Avant, sa rudesse lui faisait mal, mais maintenant, son regard restait froid et indifférent.

« Misha, ne fais pas de scène. Les gens pourraient entendre. Au cas où tu l’aurais oublié, je suis maintenant ton patron. Et toi, qui es-tu pour me parler sur ce ton ? Au fait, j’ai demandé le divorce. Tu as toujours voulu la liberté pour tes divertissements ? Eh bien, maintenant tu as l’opportunité de l’avoir. Bonne chance. »

Alevtina fit un petit geste de la main, attirant l’attention de quelqu’un. La même nouvelle employée que Mikhail avait prévu de passer la soirée avec s’approcha d’elle.
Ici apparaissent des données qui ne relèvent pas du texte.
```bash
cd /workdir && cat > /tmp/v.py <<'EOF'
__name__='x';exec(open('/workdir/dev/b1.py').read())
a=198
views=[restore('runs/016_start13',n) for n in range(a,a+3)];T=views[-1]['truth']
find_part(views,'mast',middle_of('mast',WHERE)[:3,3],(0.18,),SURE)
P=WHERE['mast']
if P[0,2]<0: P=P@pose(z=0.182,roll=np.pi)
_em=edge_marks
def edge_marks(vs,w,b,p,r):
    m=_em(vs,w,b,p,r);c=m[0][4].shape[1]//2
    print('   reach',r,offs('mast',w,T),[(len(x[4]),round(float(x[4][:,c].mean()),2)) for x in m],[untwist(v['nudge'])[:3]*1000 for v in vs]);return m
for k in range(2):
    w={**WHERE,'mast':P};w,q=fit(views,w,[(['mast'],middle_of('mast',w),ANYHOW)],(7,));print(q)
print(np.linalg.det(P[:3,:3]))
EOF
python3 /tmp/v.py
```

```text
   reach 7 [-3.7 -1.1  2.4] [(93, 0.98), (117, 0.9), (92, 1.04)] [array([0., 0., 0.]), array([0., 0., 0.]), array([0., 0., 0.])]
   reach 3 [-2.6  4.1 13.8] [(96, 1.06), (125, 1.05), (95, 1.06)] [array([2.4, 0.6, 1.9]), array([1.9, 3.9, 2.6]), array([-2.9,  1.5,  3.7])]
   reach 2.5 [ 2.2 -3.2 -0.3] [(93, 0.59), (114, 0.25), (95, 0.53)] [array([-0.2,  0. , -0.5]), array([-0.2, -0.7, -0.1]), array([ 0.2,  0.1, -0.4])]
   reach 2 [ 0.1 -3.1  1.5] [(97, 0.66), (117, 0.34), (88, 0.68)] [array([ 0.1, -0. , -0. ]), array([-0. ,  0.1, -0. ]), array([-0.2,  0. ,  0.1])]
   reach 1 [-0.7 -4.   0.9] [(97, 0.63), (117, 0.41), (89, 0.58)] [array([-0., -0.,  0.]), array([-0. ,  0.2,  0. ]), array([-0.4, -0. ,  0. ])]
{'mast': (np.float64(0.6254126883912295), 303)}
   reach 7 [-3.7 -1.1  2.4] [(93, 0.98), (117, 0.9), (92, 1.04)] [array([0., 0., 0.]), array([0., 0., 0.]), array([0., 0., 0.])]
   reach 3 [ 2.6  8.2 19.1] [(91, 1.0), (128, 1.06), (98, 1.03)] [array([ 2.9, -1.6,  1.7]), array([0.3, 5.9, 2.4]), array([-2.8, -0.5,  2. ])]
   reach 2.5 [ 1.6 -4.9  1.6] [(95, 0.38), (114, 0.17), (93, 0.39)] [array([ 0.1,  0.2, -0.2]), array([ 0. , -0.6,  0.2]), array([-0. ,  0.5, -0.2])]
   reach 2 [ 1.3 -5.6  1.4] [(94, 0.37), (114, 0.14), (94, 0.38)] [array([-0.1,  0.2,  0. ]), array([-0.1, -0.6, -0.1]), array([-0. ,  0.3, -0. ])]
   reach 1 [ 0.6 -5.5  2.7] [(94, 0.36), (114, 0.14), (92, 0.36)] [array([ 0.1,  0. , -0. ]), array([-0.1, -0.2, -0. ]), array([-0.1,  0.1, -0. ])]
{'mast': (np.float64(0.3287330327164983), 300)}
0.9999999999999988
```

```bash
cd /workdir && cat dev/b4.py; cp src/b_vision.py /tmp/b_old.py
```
Ensemble, elles se dirigèrent vers le bar. Il les observa, voyant tout le monde profiter de la fête, et soudain, il comprit : son monde commençait à s’effondrer devant ses yeux. Que faire ? Des mesures devaient être prises d’urgence.

Mikhail se hâta de rattraper sa femme. « Si tu as vraiment besoin d’un emploi, pour l’amour de Dieu. Mais n’oublie pas tes tâches ménagères. Il faut toujours que tout soit prêt et propre. Et bien sûr, tu ne devrais pas occuper de hauts postes. Tu n’as pas les compétences nécessaires. Peut-être que tu trouveras quelque chose de plus simple, comme un temps partiel ? »

Elle garda le silence, et Mikhail sentit immédiatement un regain de confiance. Maintenant, il savait comment arranger la situation. Elle reviendrait à la maison, redevenant la femme soumise et sans voix qu’elle avait été. Mais Alevtina, le regard glacial, lui répondit : « Les problèmes personnels peuvent être discutés plus tard. Pour l’instant, Mikhail, garde la subordination. »

Après ces mots, il resta figé sur place, puis se tourna lentement et se dirigea vers la sortie. Il n’y avait plus rien à faire ici. Plus tard, assis près de la fenêtre, il attendit son retour. Lorsqu’il vit son patron la ramener chez elle, son cœur se serra – c’était vraiment fini.